Hi gautamshubhi98, it is my pleasure to assist you in answering this question in-depth step by step today.
Okay, to determine the values that relate Revenue (X) and Salvage (Y) for the project to be feasible, we can use the annual worth analysis equation:
AW = P(A/P, i, n) - X(A/F, i, n) - Y
Where:
P = initial cost = $80,000
A = annual revenue = $15,000
X = revenue factor
Y = salvage value factor
i = MARR = 12% per year
n = project life = 7 years
Substituting the values into the equation, we get:
AW = 80,000(A/P, 12%, 7) - X(A/F, 12%, 7) - Y
To find the values of X and Y, we need to set the equation equal to zero (since the project is feasible when the annual worth is zero):
0 = 80,000(A/P, 12%, 7) - X(A/F, 12%, 7) - Y
Solving for X, we get:
X = 80,000(A/P, 12%, 7) - Y / (A/F, 12%, 7)

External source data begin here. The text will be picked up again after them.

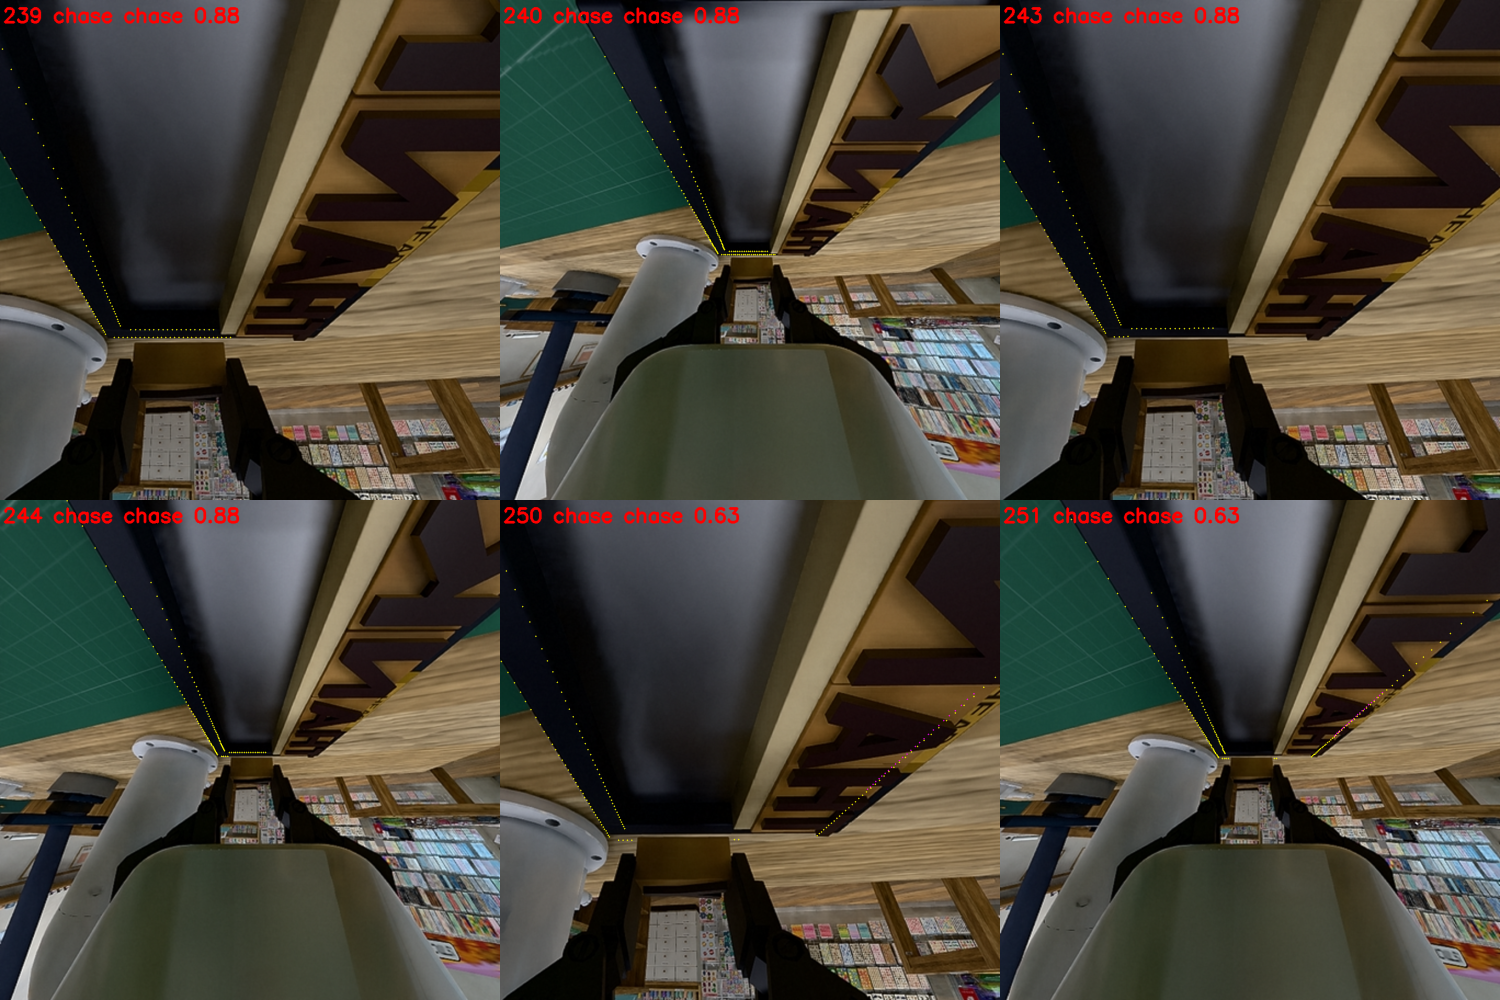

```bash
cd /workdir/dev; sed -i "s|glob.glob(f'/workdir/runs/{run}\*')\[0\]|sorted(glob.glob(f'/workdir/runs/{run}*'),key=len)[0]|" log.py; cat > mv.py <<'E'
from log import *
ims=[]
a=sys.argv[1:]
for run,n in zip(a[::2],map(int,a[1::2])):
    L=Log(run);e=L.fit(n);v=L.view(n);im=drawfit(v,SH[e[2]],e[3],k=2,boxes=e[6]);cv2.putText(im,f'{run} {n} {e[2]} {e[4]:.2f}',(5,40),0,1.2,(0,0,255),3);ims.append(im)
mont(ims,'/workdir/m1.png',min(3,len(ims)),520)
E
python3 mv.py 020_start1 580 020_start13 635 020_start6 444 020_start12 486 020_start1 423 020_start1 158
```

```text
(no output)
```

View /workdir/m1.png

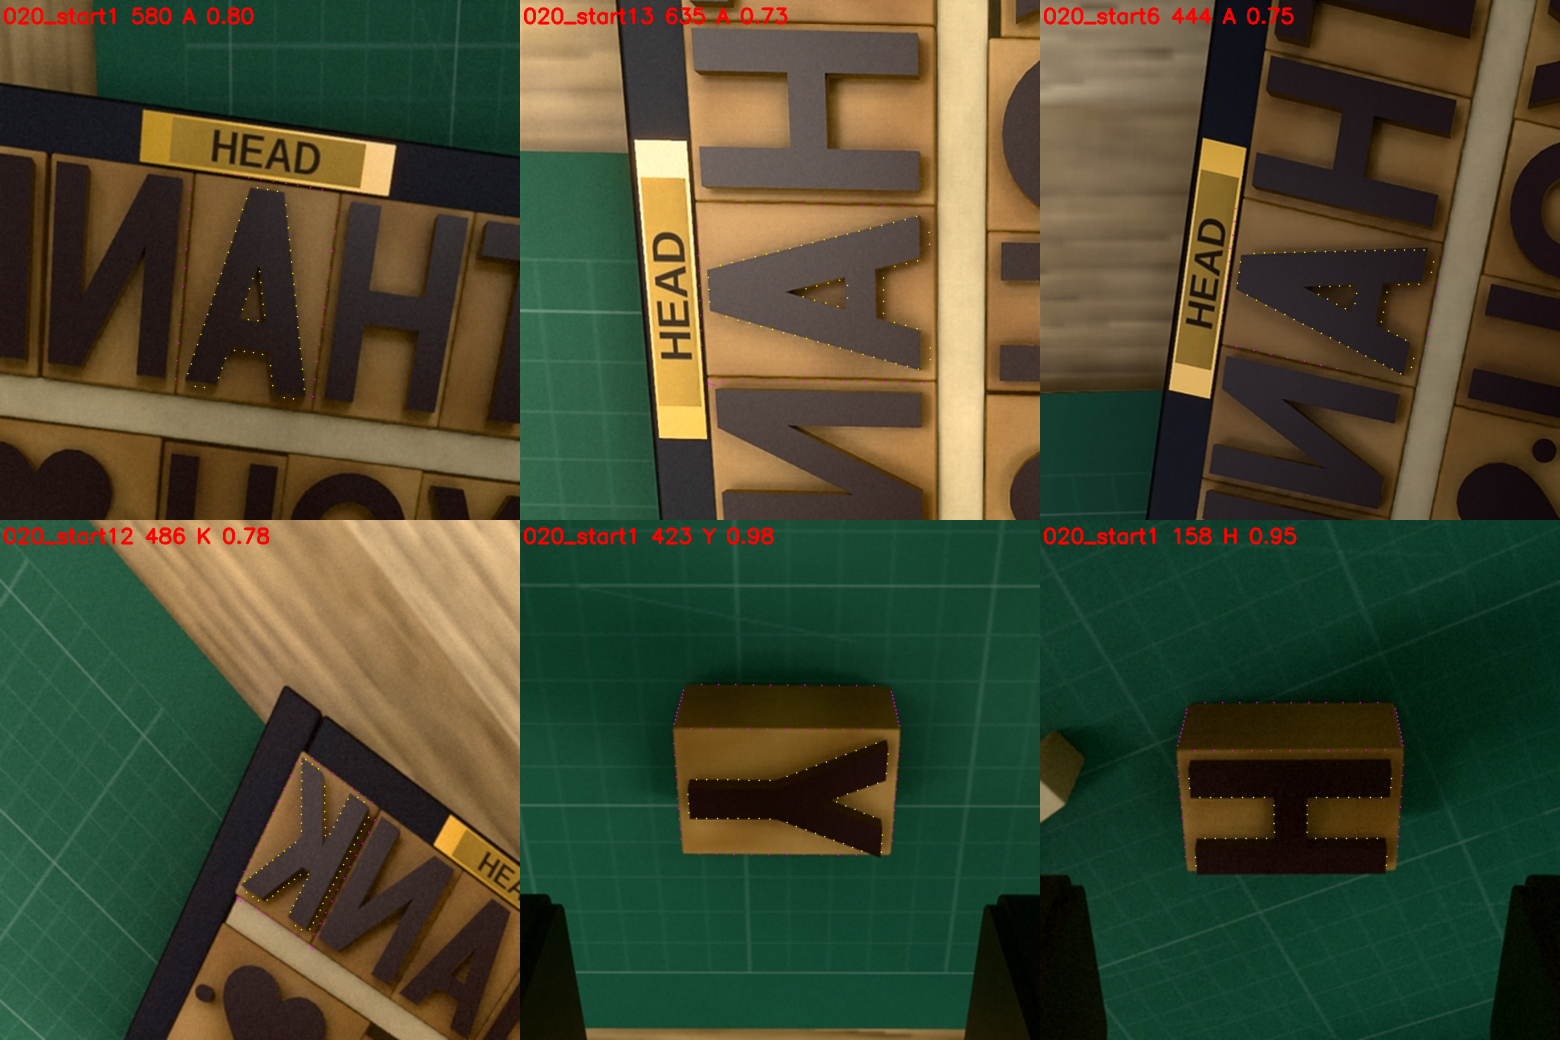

Substituting the values into the equation, we get:
X = 12,879.77 - 1,289.55Y
Therefore, the values that relate Revenue (X) and Salvage (Y) for the project to be feasible are:
X <= 12,879.77 - 1,289.55Y
To create a two-factor sensitivity graph, we can plot Revenue (X) on the y-axis and Salvage (Y) on the x-axis. The equation X = 12,879.77 - 1,289.55Y represents the boundary between the favorable and unfavorable regions. The 15% error region can be represented by a box centered at the point (2,500, 15,000) with a width of 2,500 and a height of 3,750 (15,000 x 0.15 = 2,250, which we round up to 2,500 for simplicity).